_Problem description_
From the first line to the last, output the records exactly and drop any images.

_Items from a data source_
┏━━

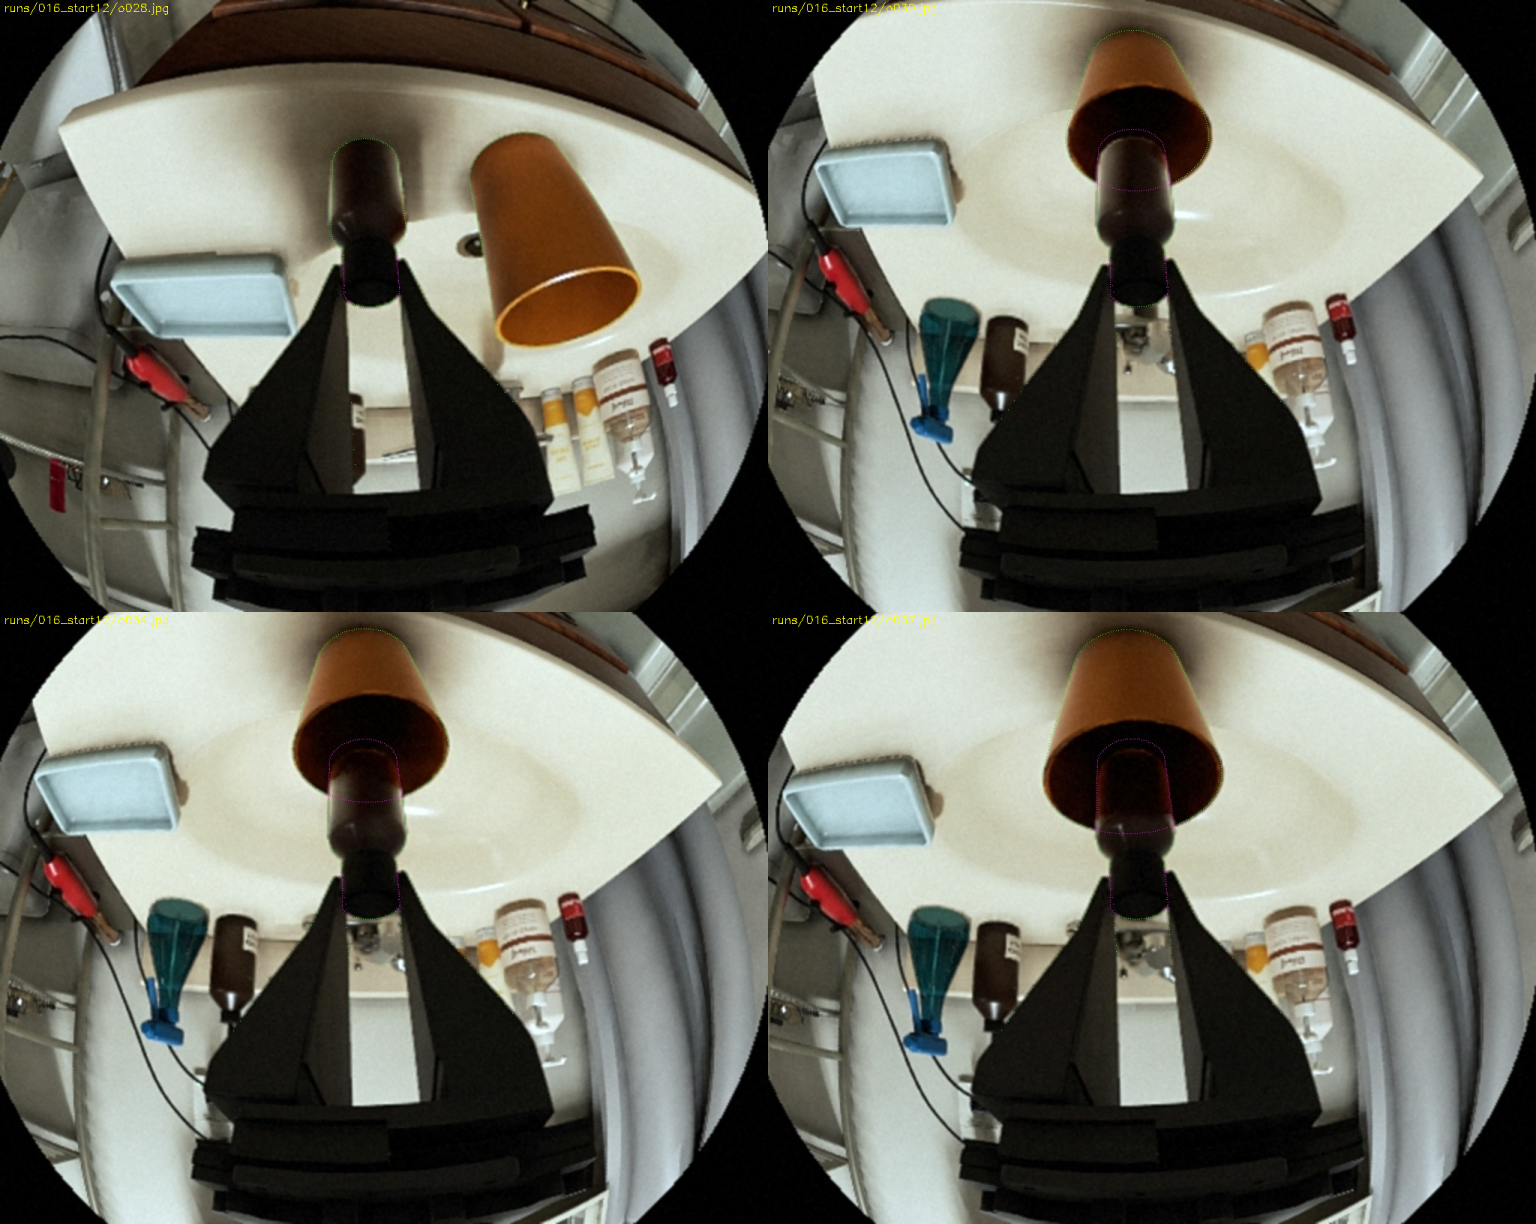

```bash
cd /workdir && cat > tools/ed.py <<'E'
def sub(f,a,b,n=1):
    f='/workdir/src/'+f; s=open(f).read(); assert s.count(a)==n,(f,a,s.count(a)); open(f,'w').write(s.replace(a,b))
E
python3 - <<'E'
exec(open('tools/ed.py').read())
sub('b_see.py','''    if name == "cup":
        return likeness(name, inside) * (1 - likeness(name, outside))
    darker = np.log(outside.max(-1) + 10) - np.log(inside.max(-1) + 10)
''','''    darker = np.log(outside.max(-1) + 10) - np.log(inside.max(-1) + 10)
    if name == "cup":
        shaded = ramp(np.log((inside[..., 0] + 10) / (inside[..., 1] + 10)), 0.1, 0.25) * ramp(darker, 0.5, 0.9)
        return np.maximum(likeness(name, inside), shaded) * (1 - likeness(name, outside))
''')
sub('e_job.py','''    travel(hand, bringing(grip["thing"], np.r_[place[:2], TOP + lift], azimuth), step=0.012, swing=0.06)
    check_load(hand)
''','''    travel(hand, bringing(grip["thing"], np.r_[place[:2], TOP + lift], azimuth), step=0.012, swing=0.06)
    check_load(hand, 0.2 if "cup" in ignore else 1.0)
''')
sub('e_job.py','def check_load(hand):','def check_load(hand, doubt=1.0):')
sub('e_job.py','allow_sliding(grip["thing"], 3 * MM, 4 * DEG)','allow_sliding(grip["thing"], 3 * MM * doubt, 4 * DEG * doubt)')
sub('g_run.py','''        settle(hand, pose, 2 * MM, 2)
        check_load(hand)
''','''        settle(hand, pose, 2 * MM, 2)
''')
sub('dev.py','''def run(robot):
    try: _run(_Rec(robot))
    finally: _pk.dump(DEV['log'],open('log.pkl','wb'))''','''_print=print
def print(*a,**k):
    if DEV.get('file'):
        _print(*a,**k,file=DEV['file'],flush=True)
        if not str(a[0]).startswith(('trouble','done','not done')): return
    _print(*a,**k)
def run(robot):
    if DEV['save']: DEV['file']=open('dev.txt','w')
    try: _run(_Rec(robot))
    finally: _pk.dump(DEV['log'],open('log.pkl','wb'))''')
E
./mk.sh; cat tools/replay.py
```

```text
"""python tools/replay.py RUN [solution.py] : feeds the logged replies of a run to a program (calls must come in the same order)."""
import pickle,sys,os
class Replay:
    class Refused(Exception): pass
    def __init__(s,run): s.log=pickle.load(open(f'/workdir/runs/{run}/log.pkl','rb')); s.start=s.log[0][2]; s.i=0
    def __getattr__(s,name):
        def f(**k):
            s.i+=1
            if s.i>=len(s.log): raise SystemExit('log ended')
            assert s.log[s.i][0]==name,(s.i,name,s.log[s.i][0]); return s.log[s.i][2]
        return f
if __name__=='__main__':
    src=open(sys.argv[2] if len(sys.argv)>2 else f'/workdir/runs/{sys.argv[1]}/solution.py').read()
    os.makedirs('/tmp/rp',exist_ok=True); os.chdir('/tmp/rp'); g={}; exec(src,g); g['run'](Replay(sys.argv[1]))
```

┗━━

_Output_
```bash
cd /workdir && cat > tools/ed.py <<'E'
def sub(f,a,b,n=1):
    f='/workdir/src/'+f; s=open(f).read(); assert s.count(a)==n,(f,a,s.count(a)); open(f,'w').write(s.replace(a,b))
E
python3 - <<'E'
exec(open('tools/ed.py').read())
sub('b_see.py','''    if name == "cup":
        return likeness(name, inside) * (1 - likeness(name, outside))
    darker = np.log(outside.max(-1) + 10) - np.log(inside.max(-1) + 10)
''','''    darker = np.log(outside.max(-1) + 10) - np.log(inside.max(-1) + 10)
    if name == "cup":
        shaded = ramp(np.log((inside[..., 0] + 10) / (inside[..., 1] + 10)), 0.1, 0.25) * ramp(darker, 0.5, 0.9)
        return np.maximum(likeness(name, inside), shaded) * (1 - likeness(name, outside))
''')
sub('e_job.py','''    travel(hand, bringing(grip["thing"], np.r_[place[:2], TOP + lift], azimuth), step=0.012, swing=0.06)
    check_load(hand)
''','''    travel(hand, bringing(grip["thing"], np.r_[place[:2], TOP + lift], azimuth), step=0.012, swing=0.06)
    check_load(hand, 0.2 if "cup" in ignore else 1.0)
''')
sub('e_job.py','def check_load(hand):','def check_load(hand, doubt=1.0):')
sub('e_job.py','allow_sliding(grip["thing"], 3 * MM, 4 * DEG)','allow_sliding(grip["thing"], 3 * MM * doubt, 4 * DEG * doubt)')
sub('g_run.py','''        settle(hand, pose, 2 * MM, 2)
        check_load(hand)
''','''        settle(hand, pose, 2 * MM, 2)
''')
sub('dev.py','''def run(robot):
    try: _run(_Rec(robot))
    finally: _pk.dump(DEV['log'],open('log.pkl','wb'))''','''_print=print
def print(*a,**k):
    if DEV.get('file'):
        _print(*a,**k,file=DEV['file'],flush=True)
        if not str(a[0]).startswith(('trouble','done','not done')): return
    _print(*a,**k)
def run(robot):
    if DEV['save']: DEV['file']=open('dev.txt','w')
    try: _run(_Rec(robot))
    finally: _pk.dump(DEV['log'],open('log.pkl','wb'))''')
E
./mk.sh; cat tools/replay.py
```

```text
"""python tools/replay.py RUN [solution.py] : feeds the logged replies of a run to a program (calls must come in the same order)."""
import pickle,sys,os
class Replay:
    class Refused(Exception): pass
    def __init__(s,run): s.log=pickle.load(open(f'/workdir/runs/{run}/log.pkl','rb')); s.start=s.log[0][2]; s.i=0
    def __getattr__(s,name):
        def f(**k):
            s.i+=1
            if s.i>=len(s.log): raise SystemExit('log ended')
            assert s.log[s.i][0]==name,(s.i,name,s.log[s.i][0]); return s.log[s.i][2]
        return f
if __name__=='__main__':
    src=open(sys.argv[2] if len(sys.argv)>2 else f'/workdir/runs/{sys.argv[1]}/solution.py').read()
    os.makedirs('/tmp/rp',exist_ok=True); os.chdir('/tmp/rp'); g={}; exec(src,g); g['run'](Replay(sys.argv[1]))
```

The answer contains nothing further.